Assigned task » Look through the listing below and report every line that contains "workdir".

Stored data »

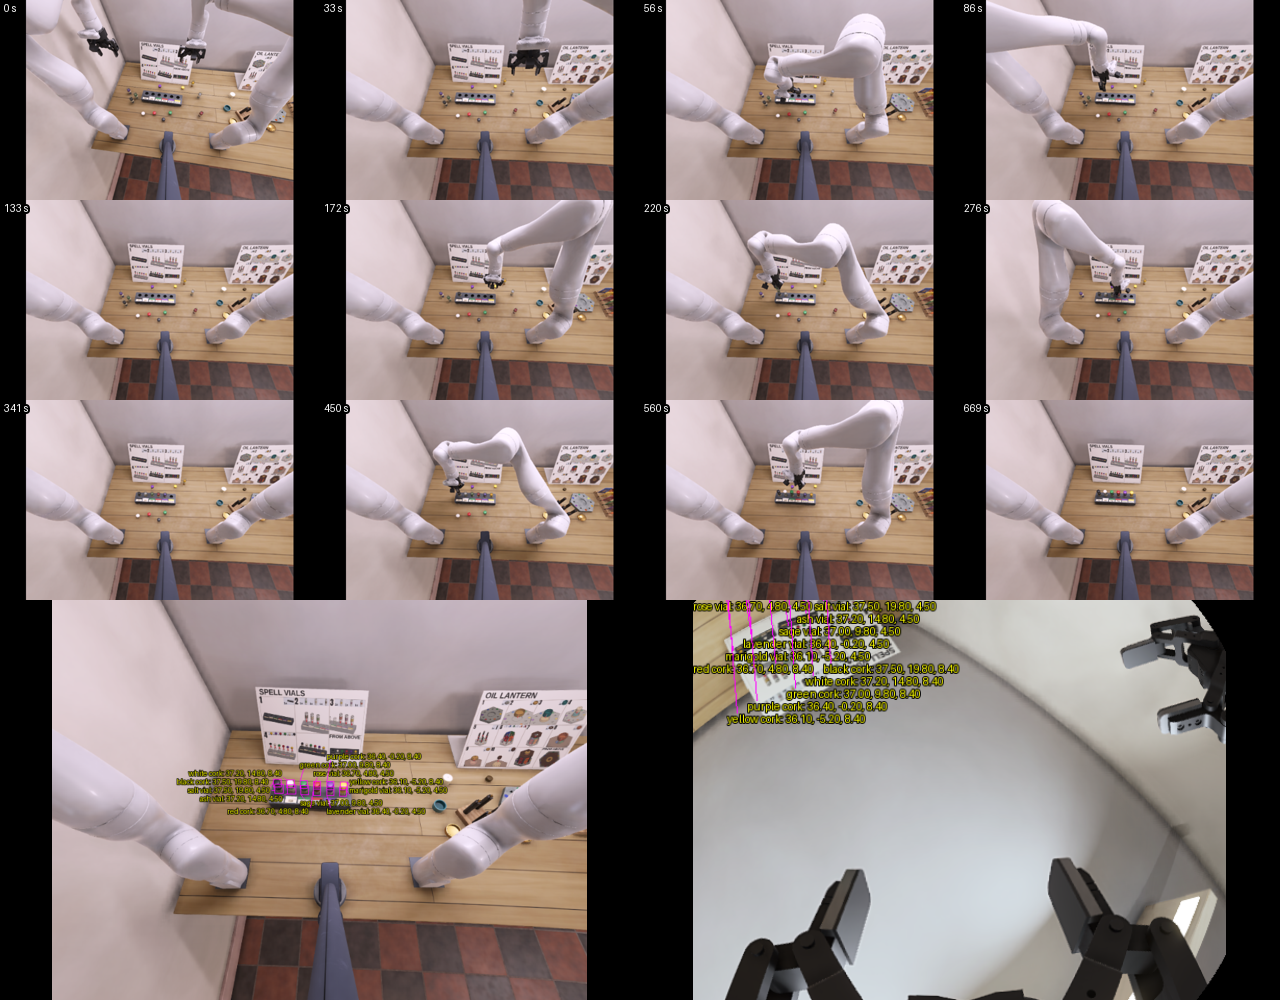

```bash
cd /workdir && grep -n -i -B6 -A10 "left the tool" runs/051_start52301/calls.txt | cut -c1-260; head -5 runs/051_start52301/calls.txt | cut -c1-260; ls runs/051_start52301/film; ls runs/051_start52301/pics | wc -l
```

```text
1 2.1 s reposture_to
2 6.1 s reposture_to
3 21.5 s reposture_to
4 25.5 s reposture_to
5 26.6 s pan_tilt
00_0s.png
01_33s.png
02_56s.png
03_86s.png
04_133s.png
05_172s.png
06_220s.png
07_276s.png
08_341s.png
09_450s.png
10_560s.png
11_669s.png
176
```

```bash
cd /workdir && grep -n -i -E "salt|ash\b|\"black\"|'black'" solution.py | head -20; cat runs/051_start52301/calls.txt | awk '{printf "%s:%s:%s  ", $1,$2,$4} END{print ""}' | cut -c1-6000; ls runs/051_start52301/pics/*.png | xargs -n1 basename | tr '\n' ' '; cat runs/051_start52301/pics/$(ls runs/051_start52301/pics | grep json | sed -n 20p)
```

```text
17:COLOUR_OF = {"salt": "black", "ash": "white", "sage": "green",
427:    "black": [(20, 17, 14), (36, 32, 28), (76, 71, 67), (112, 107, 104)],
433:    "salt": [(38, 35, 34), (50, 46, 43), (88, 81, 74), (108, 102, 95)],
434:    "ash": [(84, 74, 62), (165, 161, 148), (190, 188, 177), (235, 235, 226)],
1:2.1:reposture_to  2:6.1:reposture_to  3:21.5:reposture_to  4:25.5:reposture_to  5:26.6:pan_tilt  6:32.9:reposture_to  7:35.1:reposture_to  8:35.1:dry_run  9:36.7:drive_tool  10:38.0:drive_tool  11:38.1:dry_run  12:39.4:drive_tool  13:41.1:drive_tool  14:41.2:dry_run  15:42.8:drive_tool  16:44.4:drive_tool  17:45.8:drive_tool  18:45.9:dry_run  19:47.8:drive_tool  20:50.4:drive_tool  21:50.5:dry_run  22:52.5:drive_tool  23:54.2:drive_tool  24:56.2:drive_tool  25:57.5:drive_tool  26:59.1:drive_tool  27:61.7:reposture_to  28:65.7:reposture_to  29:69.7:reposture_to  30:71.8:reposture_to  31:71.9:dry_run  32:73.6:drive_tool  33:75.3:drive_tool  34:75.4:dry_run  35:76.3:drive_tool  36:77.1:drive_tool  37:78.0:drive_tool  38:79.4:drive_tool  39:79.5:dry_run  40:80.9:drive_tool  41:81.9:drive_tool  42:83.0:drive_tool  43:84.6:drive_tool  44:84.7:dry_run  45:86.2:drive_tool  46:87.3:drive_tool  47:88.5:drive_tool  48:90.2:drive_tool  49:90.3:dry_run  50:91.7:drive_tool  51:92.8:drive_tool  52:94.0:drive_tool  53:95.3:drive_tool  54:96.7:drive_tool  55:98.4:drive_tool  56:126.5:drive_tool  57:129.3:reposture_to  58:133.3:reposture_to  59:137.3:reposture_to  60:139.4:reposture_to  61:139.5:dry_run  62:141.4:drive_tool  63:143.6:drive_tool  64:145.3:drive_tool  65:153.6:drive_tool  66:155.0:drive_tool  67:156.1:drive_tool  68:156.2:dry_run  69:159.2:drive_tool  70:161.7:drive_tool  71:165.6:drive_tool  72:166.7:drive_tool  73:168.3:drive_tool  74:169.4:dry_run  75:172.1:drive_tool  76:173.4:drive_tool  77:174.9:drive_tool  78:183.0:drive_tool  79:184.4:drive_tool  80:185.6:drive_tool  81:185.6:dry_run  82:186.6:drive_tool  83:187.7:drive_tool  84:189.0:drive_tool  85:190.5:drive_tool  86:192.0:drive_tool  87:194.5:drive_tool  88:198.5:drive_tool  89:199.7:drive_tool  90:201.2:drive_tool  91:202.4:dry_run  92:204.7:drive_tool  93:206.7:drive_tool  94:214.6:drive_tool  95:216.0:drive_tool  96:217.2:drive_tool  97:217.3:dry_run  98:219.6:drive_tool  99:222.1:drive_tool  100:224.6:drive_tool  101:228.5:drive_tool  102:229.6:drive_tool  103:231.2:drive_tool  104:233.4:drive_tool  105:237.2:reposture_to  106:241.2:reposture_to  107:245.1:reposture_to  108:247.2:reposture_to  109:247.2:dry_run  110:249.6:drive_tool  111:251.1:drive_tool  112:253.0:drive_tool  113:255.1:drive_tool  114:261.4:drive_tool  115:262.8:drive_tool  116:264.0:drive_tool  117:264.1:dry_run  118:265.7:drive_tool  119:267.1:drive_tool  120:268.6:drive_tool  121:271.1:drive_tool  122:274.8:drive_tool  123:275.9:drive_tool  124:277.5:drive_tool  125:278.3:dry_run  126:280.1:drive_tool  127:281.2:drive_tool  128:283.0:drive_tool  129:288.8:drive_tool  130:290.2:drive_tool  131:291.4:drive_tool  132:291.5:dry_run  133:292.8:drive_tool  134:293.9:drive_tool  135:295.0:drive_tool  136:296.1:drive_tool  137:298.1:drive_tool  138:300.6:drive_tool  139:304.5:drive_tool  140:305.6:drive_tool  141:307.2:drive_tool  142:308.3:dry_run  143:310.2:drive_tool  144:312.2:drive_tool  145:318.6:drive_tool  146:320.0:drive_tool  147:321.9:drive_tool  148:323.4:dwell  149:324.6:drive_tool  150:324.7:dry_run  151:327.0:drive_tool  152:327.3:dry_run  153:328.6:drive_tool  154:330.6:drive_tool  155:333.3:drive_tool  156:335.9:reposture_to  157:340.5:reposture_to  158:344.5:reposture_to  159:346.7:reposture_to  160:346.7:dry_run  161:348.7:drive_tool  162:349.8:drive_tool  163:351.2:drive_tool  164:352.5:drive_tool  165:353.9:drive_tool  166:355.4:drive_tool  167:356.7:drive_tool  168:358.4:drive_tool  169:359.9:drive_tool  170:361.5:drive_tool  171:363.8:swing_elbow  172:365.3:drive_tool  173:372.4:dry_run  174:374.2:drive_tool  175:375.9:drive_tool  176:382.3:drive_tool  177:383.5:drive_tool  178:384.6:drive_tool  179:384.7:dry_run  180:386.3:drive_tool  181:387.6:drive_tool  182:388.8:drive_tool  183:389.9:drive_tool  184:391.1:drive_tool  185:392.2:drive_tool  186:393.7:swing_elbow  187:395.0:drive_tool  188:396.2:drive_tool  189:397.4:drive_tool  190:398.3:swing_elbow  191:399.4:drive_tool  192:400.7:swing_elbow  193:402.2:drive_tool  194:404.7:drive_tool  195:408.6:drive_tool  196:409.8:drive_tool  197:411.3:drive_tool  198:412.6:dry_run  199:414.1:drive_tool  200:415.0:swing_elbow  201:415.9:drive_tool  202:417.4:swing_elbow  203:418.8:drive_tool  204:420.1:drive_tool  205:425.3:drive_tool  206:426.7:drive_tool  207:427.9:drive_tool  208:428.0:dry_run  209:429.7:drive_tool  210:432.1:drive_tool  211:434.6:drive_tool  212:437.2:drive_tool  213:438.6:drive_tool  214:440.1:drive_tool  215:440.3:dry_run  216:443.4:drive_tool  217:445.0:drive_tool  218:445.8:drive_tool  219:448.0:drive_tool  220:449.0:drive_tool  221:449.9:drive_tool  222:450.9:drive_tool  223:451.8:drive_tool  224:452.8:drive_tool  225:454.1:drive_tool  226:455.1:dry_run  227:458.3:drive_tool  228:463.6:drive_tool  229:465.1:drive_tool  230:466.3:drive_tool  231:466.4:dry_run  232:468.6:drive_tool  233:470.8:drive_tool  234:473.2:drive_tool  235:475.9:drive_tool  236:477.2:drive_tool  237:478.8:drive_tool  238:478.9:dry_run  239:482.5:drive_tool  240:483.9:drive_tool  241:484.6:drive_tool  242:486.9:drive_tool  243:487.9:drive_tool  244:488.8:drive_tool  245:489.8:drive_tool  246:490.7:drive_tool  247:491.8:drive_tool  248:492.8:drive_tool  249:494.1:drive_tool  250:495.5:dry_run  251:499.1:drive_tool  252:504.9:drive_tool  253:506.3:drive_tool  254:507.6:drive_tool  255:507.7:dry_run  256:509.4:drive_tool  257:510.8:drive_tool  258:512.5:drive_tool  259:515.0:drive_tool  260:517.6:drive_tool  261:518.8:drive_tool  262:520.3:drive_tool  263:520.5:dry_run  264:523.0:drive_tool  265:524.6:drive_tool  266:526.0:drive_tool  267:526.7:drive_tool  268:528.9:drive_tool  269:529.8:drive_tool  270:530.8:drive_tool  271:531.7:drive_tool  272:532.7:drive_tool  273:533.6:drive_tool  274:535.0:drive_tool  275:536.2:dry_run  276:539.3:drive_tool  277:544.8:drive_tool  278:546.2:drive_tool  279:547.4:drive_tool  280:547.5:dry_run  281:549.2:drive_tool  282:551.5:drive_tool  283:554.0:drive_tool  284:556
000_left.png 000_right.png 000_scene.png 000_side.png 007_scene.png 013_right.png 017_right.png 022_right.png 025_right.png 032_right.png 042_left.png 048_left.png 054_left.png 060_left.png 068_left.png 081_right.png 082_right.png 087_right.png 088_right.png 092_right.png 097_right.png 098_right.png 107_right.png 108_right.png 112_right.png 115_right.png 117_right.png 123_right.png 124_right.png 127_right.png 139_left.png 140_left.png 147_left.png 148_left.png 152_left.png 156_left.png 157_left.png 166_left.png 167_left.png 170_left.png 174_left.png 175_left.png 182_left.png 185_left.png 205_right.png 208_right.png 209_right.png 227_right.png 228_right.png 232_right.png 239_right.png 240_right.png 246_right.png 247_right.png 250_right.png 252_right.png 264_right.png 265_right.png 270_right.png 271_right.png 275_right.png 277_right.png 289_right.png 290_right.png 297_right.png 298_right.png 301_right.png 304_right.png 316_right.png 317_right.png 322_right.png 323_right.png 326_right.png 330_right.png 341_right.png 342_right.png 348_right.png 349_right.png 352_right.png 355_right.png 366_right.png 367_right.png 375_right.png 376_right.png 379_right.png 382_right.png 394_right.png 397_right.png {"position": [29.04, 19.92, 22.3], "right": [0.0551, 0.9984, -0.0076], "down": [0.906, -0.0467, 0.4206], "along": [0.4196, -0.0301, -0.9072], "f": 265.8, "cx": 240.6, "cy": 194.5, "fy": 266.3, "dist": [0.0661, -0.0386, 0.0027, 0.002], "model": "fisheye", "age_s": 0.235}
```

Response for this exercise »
cd /workdir && grep -n -i -B6 -A10 "left the tool" runs/051_start52301/calls.txt | cut -c1-260; head -5 runs/051_start52301/calls.txt | cut -c1-260; ls runs/051_start52301/film; ls runs/051_start52301/pics | wc -l
cd /workdir && grep -n -i -E "salt|ash\b|\"black\"|'black'" solution.py | head -20; cat runs/051_start52301/calls.txt | awk '{printf "%s:%s:%s  ", $1,$2,$4} END{print ""}' | cut -c1-6000; ls runs/051_start52301/pics/*.png | xargs -n1 basename | tr '\n' ' '; cat runs/051_start52301/pics/$(ls runs/051_start52301/pics | grep json | sed -n 20p)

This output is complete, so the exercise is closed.